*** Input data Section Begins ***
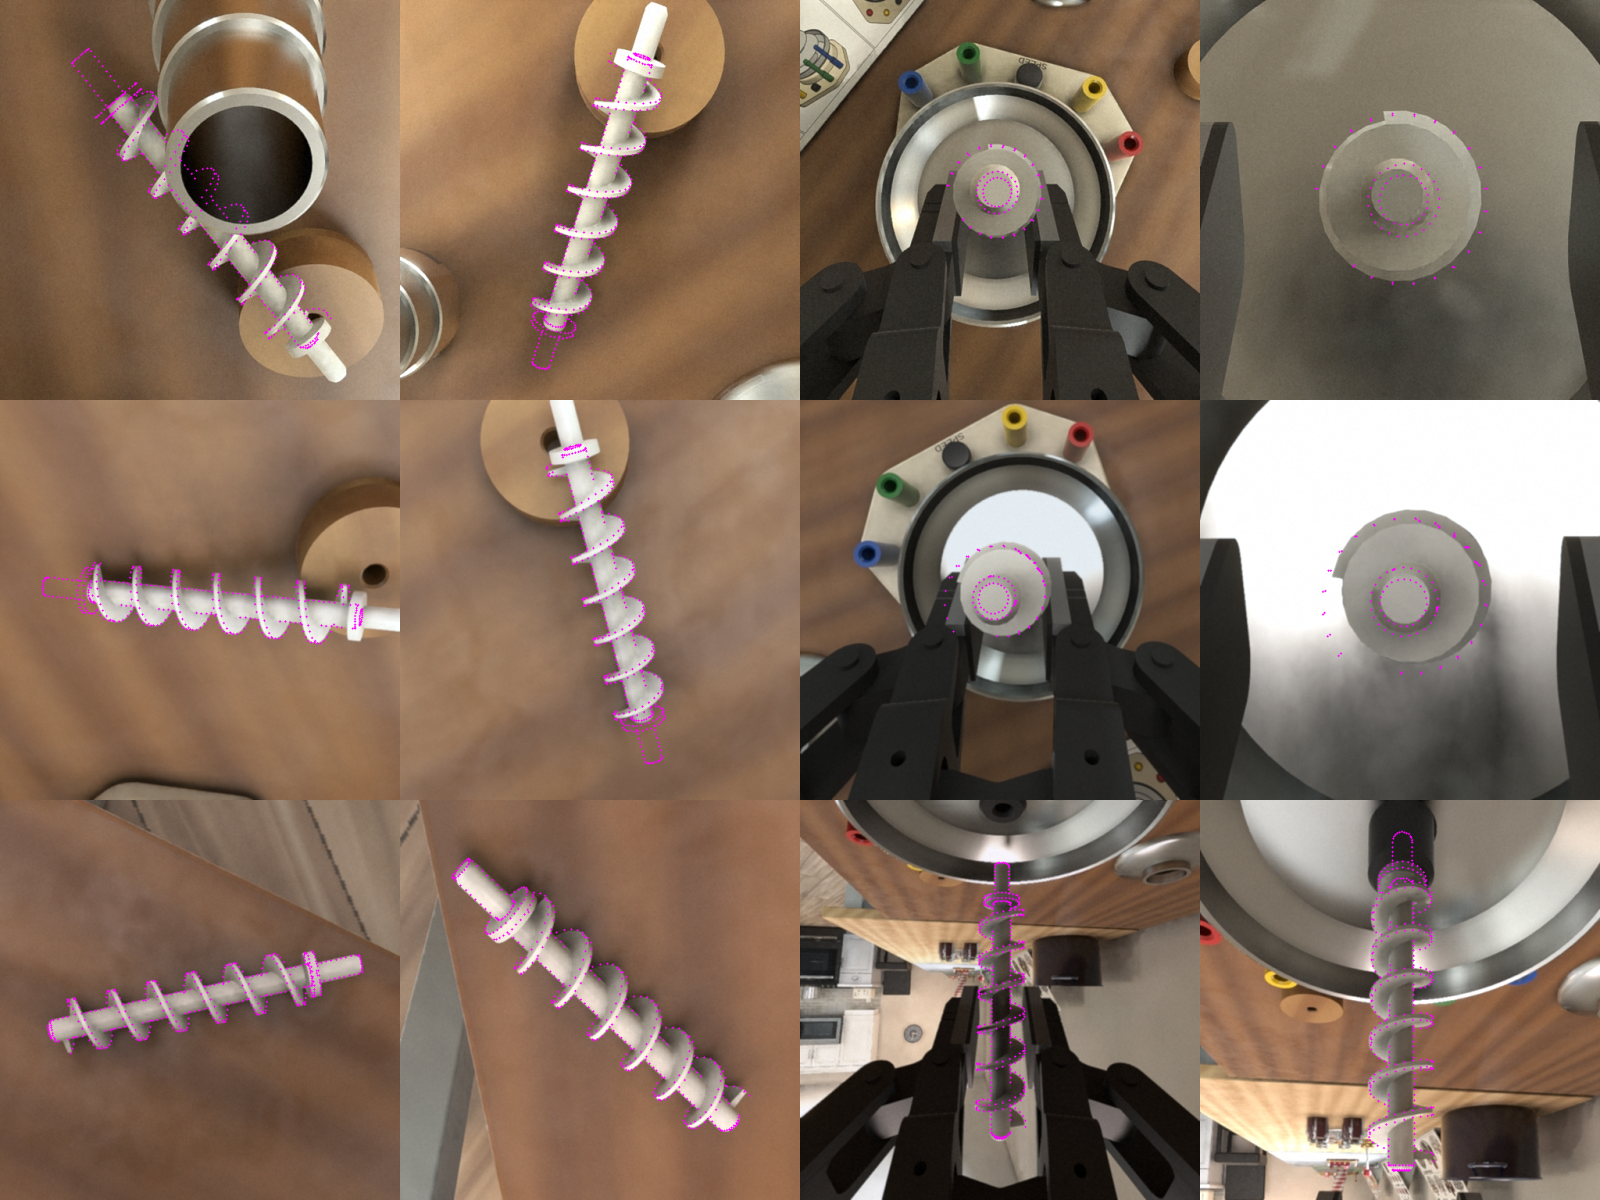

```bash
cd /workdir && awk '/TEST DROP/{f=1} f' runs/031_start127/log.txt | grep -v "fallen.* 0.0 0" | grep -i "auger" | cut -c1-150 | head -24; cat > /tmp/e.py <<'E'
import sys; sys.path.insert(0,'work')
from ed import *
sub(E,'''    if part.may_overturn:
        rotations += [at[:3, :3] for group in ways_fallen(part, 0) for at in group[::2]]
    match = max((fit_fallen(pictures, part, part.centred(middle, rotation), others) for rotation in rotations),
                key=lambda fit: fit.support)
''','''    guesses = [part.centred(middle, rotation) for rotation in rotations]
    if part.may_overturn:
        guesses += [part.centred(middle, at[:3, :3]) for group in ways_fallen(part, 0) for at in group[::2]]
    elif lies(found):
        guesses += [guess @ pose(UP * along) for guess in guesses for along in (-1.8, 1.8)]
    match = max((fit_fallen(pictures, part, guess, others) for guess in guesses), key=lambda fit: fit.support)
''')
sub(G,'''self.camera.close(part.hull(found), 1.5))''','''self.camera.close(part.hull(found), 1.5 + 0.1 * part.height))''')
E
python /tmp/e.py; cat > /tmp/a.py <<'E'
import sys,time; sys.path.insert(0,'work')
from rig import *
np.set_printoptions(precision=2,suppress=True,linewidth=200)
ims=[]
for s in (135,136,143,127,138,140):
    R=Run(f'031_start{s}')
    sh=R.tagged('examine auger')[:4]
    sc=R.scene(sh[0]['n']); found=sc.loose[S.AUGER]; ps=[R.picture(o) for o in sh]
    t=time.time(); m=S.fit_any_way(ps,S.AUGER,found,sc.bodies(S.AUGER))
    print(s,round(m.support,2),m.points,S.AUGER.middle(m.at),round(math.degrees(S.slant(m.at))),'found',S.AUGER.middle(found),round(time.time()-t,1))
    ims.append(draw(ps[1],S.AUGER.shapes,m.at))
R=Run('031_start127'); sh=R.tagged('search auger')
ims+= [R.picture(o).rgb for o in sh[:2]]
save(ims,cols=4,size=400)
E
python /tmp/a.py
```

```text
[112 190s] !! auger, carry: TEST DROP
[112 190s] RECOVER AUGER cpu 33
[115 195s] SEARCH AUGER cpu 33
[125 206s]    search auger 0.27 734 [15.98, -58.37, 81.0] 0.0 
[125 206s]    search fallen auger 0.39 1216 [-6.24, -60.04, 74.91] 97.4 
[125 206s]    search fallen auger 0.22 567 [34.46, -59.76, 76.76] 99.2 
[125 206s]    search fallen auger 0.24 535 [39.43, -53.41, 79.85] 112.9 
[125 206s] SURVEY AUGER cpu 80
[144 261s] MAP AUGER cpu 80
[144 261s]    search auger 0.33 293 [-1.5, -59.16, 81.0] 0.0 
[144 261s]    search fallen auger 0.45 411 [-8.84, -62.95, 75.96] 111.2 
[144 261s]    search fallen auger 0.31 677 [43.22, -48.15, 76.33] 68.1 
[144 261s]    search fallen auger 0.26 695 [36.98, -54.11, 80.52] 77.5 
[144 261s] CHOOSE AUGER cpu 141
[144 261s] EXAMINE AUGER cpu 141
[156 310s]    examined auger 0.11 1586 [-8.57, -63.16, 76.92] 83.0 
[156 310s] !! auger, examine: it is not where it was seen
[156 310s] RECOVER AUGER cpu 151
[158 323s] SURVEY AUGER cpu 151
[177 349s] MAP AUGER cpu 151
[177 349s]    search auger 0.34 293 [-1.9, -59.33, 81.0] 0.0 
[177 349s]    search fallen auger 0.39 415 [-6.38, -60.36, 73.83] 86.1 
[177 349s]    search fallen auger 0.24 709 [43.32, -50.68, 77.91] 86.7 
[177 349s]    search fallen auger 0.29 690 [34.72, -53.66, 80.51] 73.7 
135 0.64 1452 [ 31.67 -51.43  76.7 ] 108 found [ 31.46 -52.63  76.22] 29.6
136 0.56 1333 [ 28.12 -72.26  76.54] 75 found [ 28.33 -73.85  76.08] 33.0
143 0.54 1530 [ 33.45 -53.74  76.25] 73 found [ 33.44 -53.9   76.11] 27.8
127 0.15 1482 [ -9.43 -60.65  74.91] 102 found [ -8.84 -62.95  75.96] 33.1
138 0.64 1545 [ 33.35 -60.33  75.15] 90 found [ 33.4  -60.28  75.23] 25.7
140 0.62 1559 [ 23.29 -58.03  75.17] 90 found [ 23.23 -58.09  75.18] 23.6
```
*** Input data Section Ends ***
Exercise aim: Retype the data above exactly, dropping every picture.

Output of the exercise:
```bash
cd /workdir && awk '/TEST DROP/{f=1} f' runs/031_start127/log.txt | grep -v "fallen.* 0.0 0" | grep -i "auger" | cut -c1-150 | head -24; cat > /tmp/e.py <<'E'
import sys; sys.path.insert(0,'work')
from ed import *
sub(E,'''    if part.may_overturn:
        rotations += [at[:3, :3] for group in ways_fallen(part, 0) for at in group[::2]]
    match = max((fit_fallen(pictures, part, part.centred(middle, rotation), others) for rotation in rotations),
                key=lambda fit: fit.support)
''','''    guesses = [part.centred(middle, rotation) for rotation in rotations]
    if part.may_overturn:
        guesses += [part.centred(middle, at[:3, :3]) for group in ways_fallen(part, 0) for at in group[::2]]
    elif lies(found):
        guesses += [guess @ pose(UP * along) for guess in guesses for along in (-1.8, 1.8)]
    match = max((fit_fallen(pictures, part, guess, others) for guess in guesses), key=lambda fit: fit.support)
''')
sub(G,'''self.camera.close(part.hull(found), 1.5))''','''self.camera.close(part.hull(found), 1.5 + 0.1 * part.height))''')
E
python /tmp/e.py; cat > /tmp/a.py <<'E'
import sys,time; sys.path.insert(0,'work')
from rig import *
np.set_printoptions(precision=2,suppress=True,linewidth=200)
ims=[]
for s in (135,136,143,127,138,140):
    R=Run(f'031_start{s}')
    sh=R.tagged('examine auger')[:4]
    sc=R.scene(sh[0]['n']); found=sc.loose[S.AUGER]; ps=[R.picture(o) for o in sh]
    t=time.time(); m=S.fit_any_way(ps,S.AUGER,found,sc.bodies(S.AUGER))
    print(s,round(m.support,2),m.points,S.AUGER.middle(m.at),round(math.degrees(S.slant(m.at))),'found',S.AUGER.middle(found),round(time.time()-t,1))
    ims.append(draw(ps[1],S.AUGER.shapes,m.at))
R=Run('031_start127'); sh=R.tagged('search auger')
ims+= [R.picture(o).rgb for o in sh[:2]]
save(ims,cols=4,size=400)
E
python /tmp/a.py
```

```text
[112 190s] !! auger, carry: TEST DROP
[112 190s] RECOVER AUGER cpu 33
[115 195s] SEARCH AUGER cpu 33
[125 206s]    search auger 0.27 734 [15.98, -58.37, 81.0] 0.0 
[125 206s]    search fallen auger 0.39 1216 [-6.24, -60.04, 74.91] 97.4 
[125 206s]    search fallen auger 0.22 567 [34.46, -59.76, 76.76] 99.2 
[125 206s]    search fallen auger 0.24 535 [39.43, -53.41, 79.85] 112.9 
[125 206s] SURVEY AUGER cpu 80
[144 261s] MAP AUGER cpu 80
[144 261s]    search auger 0.33 293 [-1.5, -59.16, 81.0] 0.0 
[144 261s]    search fallen auger 0.45 411 [-8.84, -62.95, 75.96] 111.2 
[144 261s]    search fallen auger 0.31 677 [43.22, -48.15, 76.33] 68.1 
[144 261s]    search fallen auger 0.26 695 [36.98, -54.11, 80.52] 77.5 
[144 261s] CHOOSE AUGER cpu 141
[144 261s] EXAMINE AUGER cpu 141
[156 310s]    examined auger 0.11 1586 [-8.57, -63.16, 76.92] 83.0 
[156 310s] !! auger, examine: it is not where it was seen
[156 310s] RECOVER AUGER cpu 151
[158 323s] SURVEY AUGER cpu 151
[177 349s] MAP AUGER cpu 151
[177 349s]    search auger 0.34 293 [-1.9, -59.33, 81.0] 0.0 
[177 349s]    search fallen auger 0.39 415 [-6.38, -60.36, 73.83] 86.1 
[177 349s]    search fallen auger 0.24 709 [43.32, -50.68, 77.91] 86.7 
[177 349s]    search fallen auger 0.29 690 [34.72, -53.66, 80.51] 73.7 
135 0.64 1452 [ 31.67 -51.43  76.7 ] 108 found [ 31.46 -52.63  76.22] 29.6
136 0.56 1333 [ 28.12 -72.26  76.54] 75 found [ 28.33 -73.85  76.08] 33.0
143 0.54 1530 [ 33.45 -53.74  76.25] 73 found [ 33.44 -53.9   76.11] 27.8
127 0.15 1482 [ -9.43 -60.65  74.91] 102 found [ -8.84 -62.95  75.96] 33.1
138 0.64 1545 [ 33.35 -60.33  75.15] 90 found [ 33.4  -60.28  75.23] 25.7
140 0.62 1559 [ 23.29 -58.03  75.17] 90 found [ 23.23 -58.09  75.18] 23.6
```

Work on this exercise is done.